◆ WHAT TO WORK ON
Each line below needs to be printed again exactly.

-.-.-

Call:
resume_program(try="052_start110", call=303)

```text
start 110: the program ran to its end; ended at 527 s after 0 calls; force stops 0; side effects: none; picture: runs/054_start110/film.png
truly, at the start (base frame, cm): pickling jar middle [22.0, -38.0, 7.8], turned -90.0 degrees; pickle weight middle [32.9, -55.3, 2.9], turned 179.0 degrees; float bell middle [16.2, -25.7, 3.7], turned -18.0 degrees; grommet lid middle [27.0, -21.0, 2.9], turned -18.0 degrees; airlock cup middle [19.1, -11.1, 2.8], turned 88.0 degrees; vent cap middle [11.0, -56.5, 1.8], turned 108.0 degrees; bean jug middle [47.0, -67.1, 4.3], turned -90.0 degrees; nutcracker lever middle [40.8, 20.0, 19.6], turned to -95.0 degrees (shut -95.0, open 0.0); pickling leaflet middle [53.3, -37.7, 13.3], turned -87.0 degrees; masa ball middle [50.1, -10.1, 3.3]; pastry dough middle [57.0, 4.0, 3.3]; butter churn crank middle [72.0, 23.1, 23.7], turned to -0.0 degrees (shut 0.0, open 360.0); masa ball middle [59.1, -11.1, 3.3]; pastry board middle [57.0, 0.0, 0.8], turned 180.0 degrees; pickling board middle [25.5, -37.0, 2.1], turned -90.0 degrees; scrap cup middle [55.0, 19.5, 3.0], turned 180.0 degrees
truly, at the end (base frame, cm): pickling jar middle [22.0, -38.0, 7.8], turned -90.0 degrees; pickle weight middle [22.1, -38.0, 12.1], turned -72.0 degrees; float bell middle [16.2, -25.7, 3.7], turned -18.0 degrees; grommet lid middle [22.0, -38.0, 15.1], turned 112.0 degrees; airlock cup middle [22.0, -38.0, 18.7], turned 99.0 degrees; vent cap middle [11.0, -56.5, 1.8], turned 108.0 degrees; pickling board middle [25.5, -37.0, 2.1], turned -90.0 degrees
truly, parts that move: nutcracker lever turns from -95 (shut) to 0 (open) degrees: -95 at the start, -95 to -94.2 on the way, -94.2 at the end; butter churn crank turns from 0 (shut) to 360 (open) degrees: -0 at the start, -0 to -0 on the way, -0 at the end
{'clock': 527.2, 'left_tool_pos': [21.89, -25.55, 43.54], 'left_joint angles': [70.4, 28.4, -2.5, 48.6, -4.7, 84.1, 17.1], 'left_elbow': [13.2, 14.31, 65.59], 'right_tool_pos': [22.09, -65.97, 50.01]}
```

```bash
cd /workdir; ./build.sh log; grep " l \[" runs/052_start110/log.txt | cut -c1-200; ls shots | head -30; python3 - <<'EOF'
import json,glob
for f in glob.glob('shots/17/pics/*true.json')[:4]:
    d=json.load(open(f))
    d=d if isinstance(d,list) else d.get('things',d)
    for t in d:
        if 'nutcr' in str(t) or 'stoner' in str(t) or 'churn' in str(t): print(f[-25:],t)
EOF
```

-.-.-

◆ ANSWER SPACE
Call:
resume_program(try="052_start110", call=303)

```text
start 110: the program ran to its end; ended at 527 s after 0 calls; force stops 0; side effects: none; picture: runs/054_start110/film.png
truly, at the start (base frame, cm): pickling jar middle [22.0, -38.0, 7.8], turned -90.0 degrees; pickle weight middle [32.9, -55.3, 2.9], turned 179.0 degrees; float bell middle [16.2, -25.7, 3.7], turned -18.0 degrees; grommet lid middle [27.0, -21.0, 2.9], turned -18.0 degrees; airlock cup middle [19.1, -11.1, 2.8], turned 88.0 degrees; vent cap middle [11.0, -56.5, 1.8], turned 108.0 degrees; bean jug middle [47.0, -67.1, 4.3], turned -90.0 degrees; nutcracker lever middle [40.8, 20.0, 19.6], turned to -95.0 degrees (shut -95.0, open 0.0); pickling leaflet middle [53.3, -37.7, 13.3], turned -87.0 degrees; masa ball middle [50.1, -10.1, 3.3]; pastry dough middle [57.0, 4.0, 3.3]; butter churn crank middle [72.0, 23.1, 23.7], turned to -0.0 degrees (shut 0.0, open 360.0); masa ball middle [59.1, -11.1, 3.3]; pastry board middle [57.0, 0.0, 0.8], turned 180.0 degrees; pickling board middle [25.5, -37.0, 2.1], turned -90.0 degrees; scrap cup middle [55.0, 19.5, 3.0], turned 180.0 degrees
truly, at the end (base frame, cm): pickling jar middle [22.0, -38.0, 7.8], turned -90.0 degrees; pickle weight middle [22.1, -38.0, 12.1], turned -72.0 degrees; float bell middle [16.2, -25.7, 3.7], turned -18.0 degrees; grommet lid middle [22.0, -38.0, 15.1], turned 112.0 degrees; airlock cup middle [22.0, -38.0, 18.7], turned 99.0 degrees; vent cap middle [11.0, -56.5, 1.8], turned 108.0 degrees; pickling board middle [25.5, -37.0, 2.1], turned -90.0 degrees
truly, parts that move: nutcracker lever turns from -95 (shut) to 0 (open) degrees: -95 at the start, -95 to -94.2 on the way, -94.2 at the end; butter churn crank turns from 0 (shut) to 360 (open) degrees: -0 at the start, -0 to -0 on the way, -0 at the end
{'clock': 527.2, 'left_tool_pos': [21.89, -25.55, 43.54], 'left_joint angles': [70.4, 28.4, -2.5, 48.6, -4.7, 84.1, 17.1], 'left_elbow': [13.2, 14.31, 65.59], 'right_tool_pos': [22.09, -65.97, 50.01]}
```

```bash
cd /workdir; ./build.sh log; grep " l \[" runs/052_start110/log.txt | cut -c1-200; ls shots | head -30; python3 - <<'EOF'
import json,glob
for f in glob.glob('shots/17/pics/*true.json')[:4]:
    d=json.load(open(f))
    d=d if isinstance(d,list) else d.get('things',d)
    for t in d:
        if 'nutcr' in str(t) or 'stoner' in str(t) or 'churn' in str(t): print(f[-25:],t)
EOF
```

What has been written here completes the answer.